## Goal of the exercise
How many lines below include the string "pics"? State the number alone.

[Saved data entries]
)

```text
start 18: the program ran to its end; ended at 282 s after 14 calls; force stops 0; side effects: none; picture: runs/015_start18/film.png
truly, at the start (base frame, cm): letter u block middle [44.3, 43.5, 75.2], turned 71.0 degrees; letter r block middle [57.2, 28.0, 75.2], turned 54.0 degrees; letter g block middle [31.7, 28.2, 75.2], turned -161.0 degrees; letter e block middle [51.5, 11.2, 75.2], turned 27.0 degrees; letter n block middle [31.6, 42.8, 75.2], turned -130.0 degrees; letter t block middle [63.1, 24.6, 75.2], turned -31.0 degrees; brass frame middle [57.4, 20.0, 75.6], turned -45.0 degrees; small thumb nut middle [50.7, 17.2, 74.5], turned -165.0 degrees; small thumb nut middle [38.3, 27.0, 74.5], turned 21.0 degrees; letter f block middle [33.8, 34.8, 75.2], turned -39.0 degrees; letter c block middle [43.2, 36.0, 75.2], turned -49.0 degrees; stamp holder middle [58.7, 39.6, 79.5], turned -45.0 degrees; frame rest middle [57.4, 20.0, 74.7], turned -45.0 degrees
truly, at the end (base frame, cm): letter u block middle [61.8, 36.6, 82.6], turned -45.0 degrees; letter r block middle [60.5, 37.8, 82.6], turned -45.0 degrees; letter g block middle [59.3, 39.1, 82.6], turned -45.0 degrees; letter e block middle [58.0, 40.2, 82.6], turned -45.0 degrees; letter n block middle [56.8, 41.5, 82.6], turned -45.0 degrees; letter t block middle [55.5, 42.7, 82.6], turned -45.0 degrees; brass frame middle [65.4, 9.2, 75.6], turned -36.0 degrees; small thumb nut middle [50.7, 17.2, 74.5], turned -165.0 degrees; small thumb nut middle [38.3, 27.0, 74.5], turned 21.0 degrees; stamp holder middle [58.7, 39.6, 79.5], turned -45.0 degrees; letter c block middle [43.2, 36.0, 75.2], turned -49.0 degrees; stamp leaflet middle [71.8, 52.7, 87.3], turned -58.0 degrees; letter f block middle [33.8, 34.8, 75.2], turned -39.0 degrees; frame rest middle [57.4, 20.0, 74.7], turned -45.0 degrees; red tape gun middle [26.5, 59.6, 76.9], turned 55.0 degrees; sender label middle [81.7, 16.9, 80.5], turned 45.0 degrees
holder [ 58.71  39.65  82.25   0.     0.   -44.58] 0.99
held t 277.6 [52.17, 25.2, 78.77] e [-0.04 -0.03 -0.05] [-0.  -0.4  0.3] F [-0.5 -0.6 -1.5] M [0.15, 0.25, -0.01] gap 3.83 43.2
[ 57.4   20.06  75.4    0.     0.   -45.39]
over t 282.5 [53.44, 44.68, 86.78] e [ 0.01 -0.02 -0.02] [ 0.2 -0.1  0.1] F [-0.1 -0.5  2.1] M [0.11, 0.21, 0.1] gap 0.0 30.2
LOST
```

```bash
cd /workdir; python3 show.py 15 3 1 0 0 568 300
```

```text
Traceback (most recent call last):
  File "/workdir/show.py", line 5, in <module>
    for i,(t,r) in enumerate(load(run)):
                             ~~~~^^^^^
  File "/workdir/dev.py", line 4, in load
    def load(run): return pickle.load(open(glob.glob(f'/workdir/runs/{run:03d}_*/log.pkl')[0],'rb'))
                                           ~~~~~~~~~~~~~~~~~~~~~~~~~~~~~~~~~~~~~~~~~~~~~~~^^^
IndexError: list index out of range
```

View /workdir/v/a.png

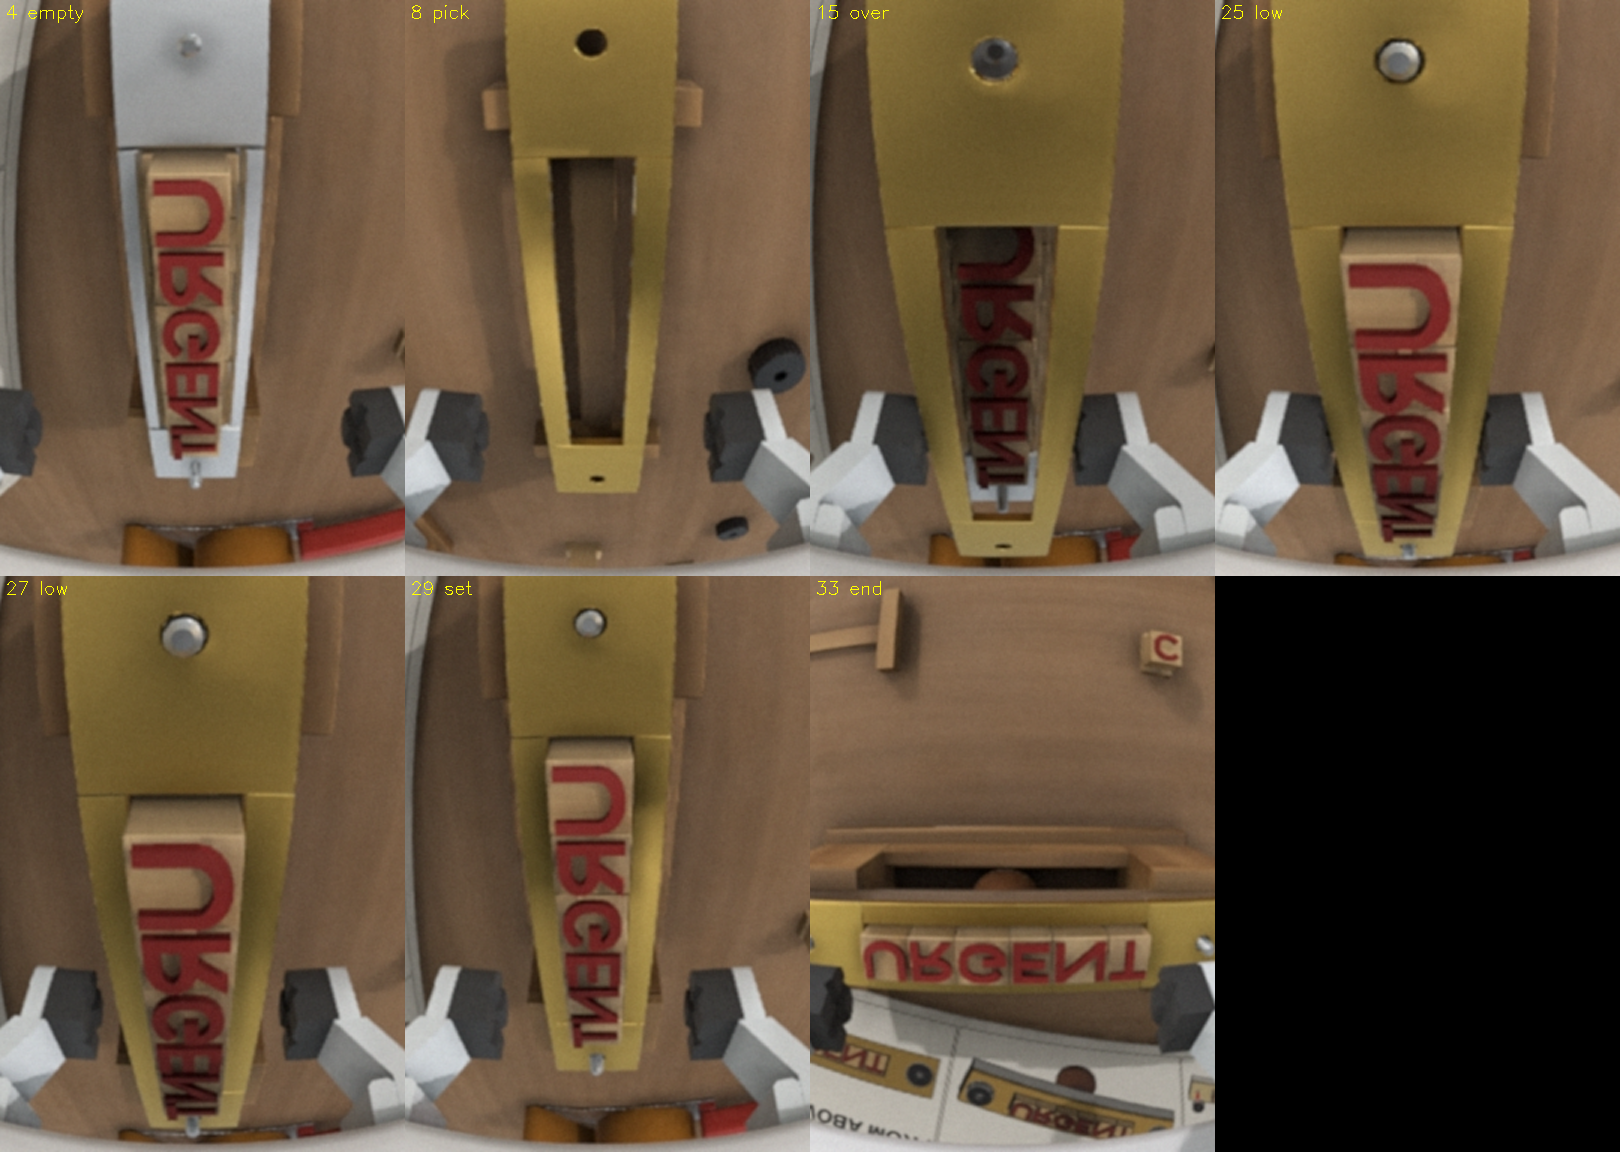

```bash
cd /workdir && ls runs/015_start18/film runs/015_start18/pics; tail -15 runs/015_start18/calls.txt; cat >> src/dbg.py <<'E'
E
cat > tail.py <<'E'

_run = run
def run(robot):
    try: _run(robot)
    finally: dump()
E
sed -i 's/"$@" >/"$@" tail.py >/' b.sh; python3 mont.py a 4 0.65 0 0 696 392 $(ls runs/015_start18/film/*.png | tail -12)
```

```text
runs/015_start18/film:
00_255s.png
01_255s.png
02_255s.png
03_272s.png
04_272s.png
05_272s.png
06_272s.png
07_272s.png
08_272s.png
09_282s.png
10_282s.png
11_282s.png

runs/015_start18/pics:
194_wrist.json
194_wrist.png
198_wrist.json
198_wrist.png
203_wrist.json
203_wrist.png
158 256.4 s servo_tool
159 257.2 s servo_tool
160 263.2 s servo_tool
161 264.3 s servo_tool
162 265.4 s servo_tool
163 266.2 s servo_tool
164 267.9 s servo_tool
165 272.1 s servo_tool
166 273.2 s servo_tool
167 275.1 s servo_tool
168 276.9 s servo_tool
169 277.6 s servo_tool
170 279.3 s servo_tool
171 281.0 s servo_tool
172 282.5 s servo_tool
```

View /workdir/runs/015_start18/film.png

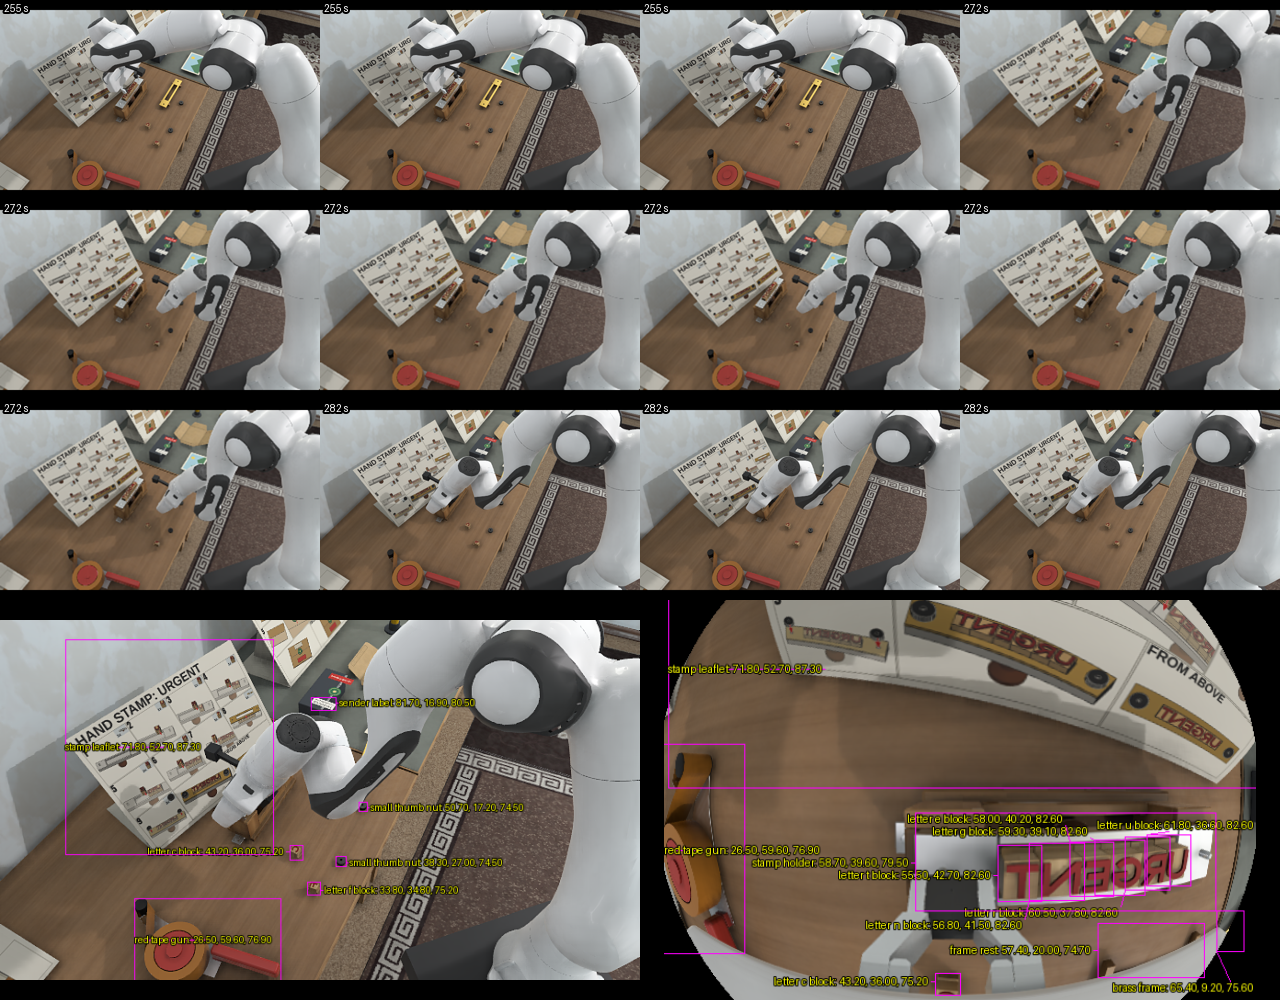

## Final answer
2